- British's competition regulator has ordered Meta, Facebook's parent company, to sell Giphy.
- Meta completed its purchase of Giphy in May 2020, but authorities began probing the deal soon after.
UK competition regulators have ordered Facebook parent company Meta to sell GIF database Giphy.
The Competition and Markets Authority said Tuesday that Meta's takeover of Giphy "could allow Meta to limit other social media platforms' access to GIFs, making those sites less attractive to users and less competitive."
Meta completed its purchase of Giphy in May 2020, with various news outlets putting the deal at between $300 and $400 million.

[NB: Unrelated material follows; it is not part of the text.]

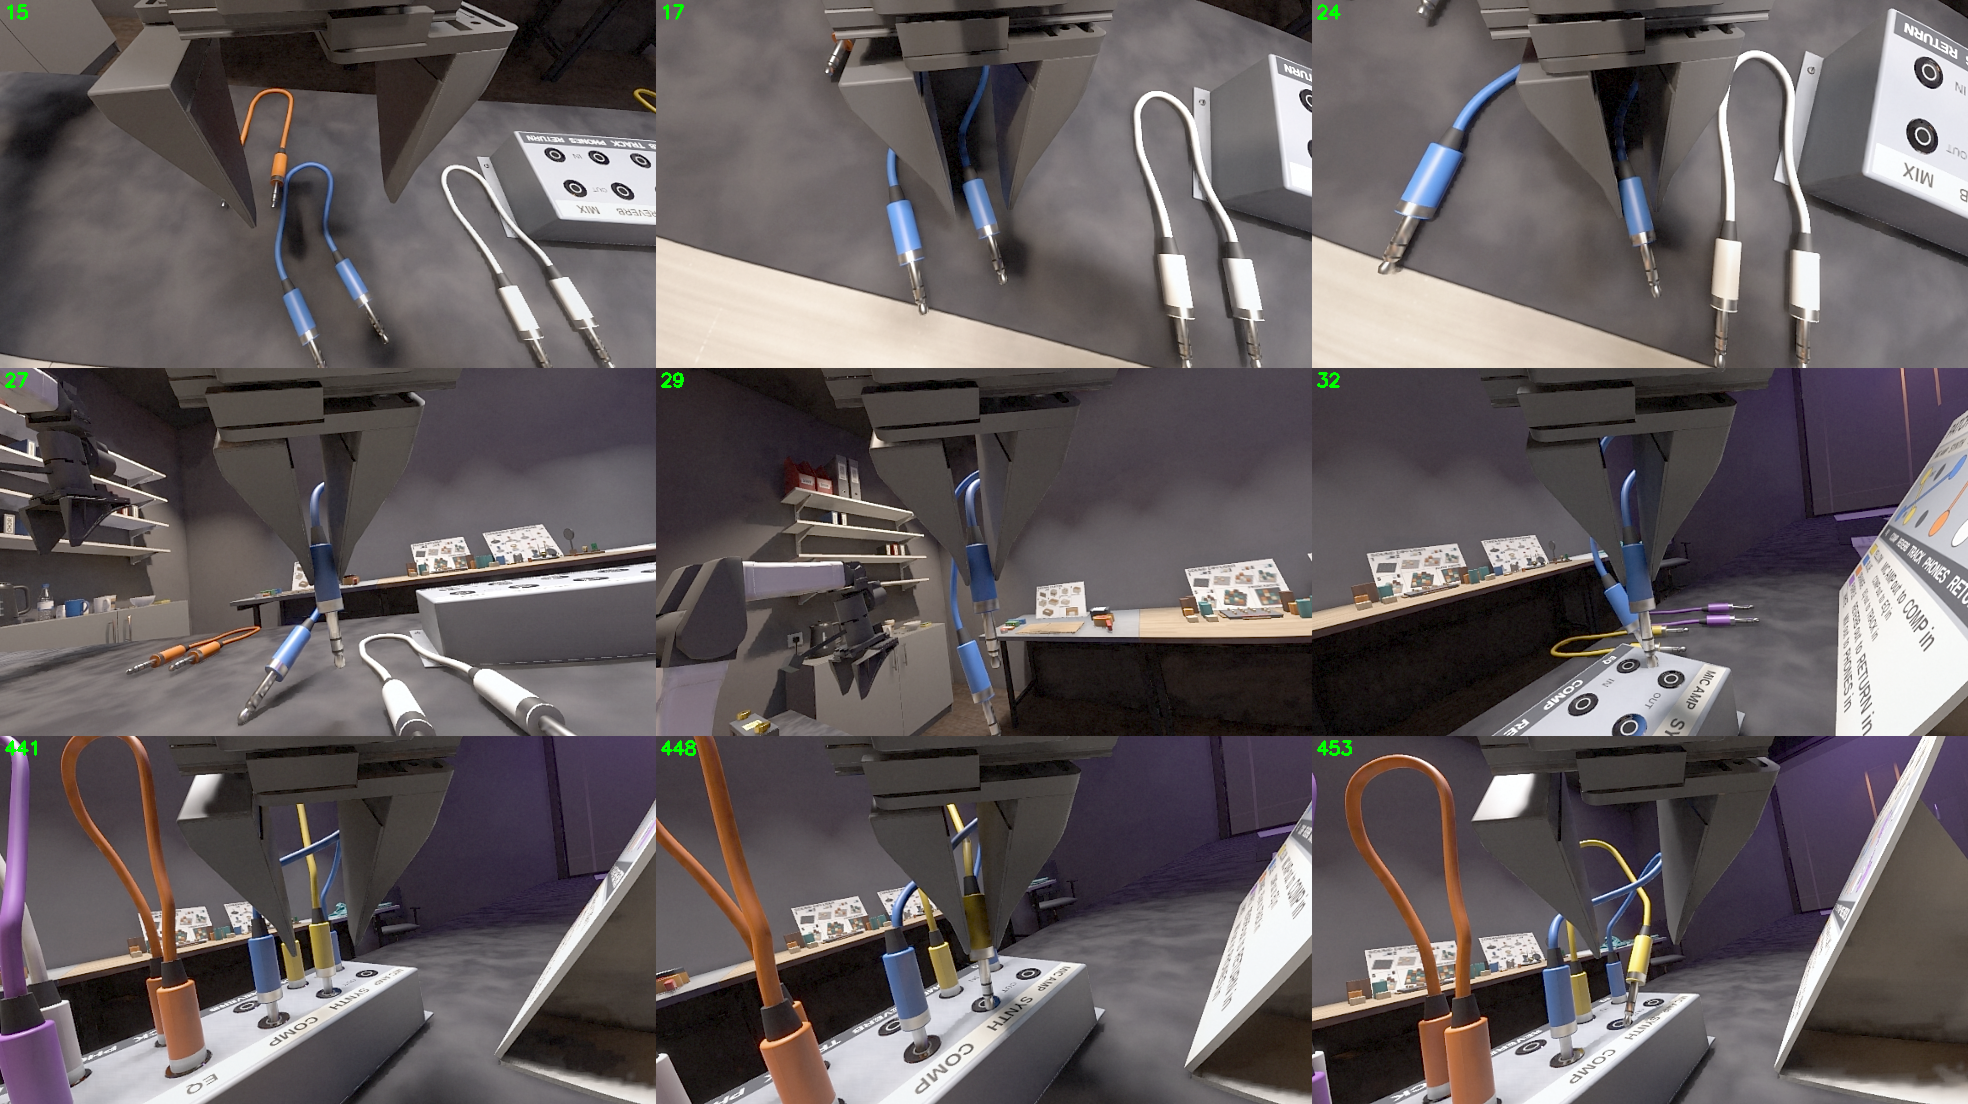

Meta owns Facebook, Instagram, WhatsApp, and Oculus.
The CMA started probing the deal in June 2020 and in October 2021 it fined Meta $70 million, accusing it of not reporting all required information about how it was continuing to compete with Giphy.
The month after it ordered Meta to sell Giphy, which the social-media giant appealed.
In July, the UK's Competition Appeal Tribunal (CAT) upheld the CMA's decision on five of the six challenged grounds.
The CMA said Tuesday that it was issuing its "final decision."
As well as limiting other social-media sites' access to Giphy GIFs, the CMA said that Meta could change the terms of access and require customers including TikTok, Twitter and Snapchat to provide more data from UK users in order to access Giphy GIFs.
The merger would negatively impact the UK's display advertising market by removing Giphy as a challenger, the CMA said.
"The CMA has concluded the only way to avoid the significant impact the deal would have on competition is for Giphy to be sold off in its entirety to an approved buyer," it said.
"We are disappointed by the CMA's decision but accept today's ruling as the final word on the matter," a Meta spokesperson told Insider. "We will work closely with the CMA on divesting GIPHY ... We will continue to evaluate opportunities – including through acquisition – to bring innovation and choice to more people in the UK and around the world."
Bloomberg reported that this was the first time a global regulator has forced a Big Tech firm to go back on a completed deal.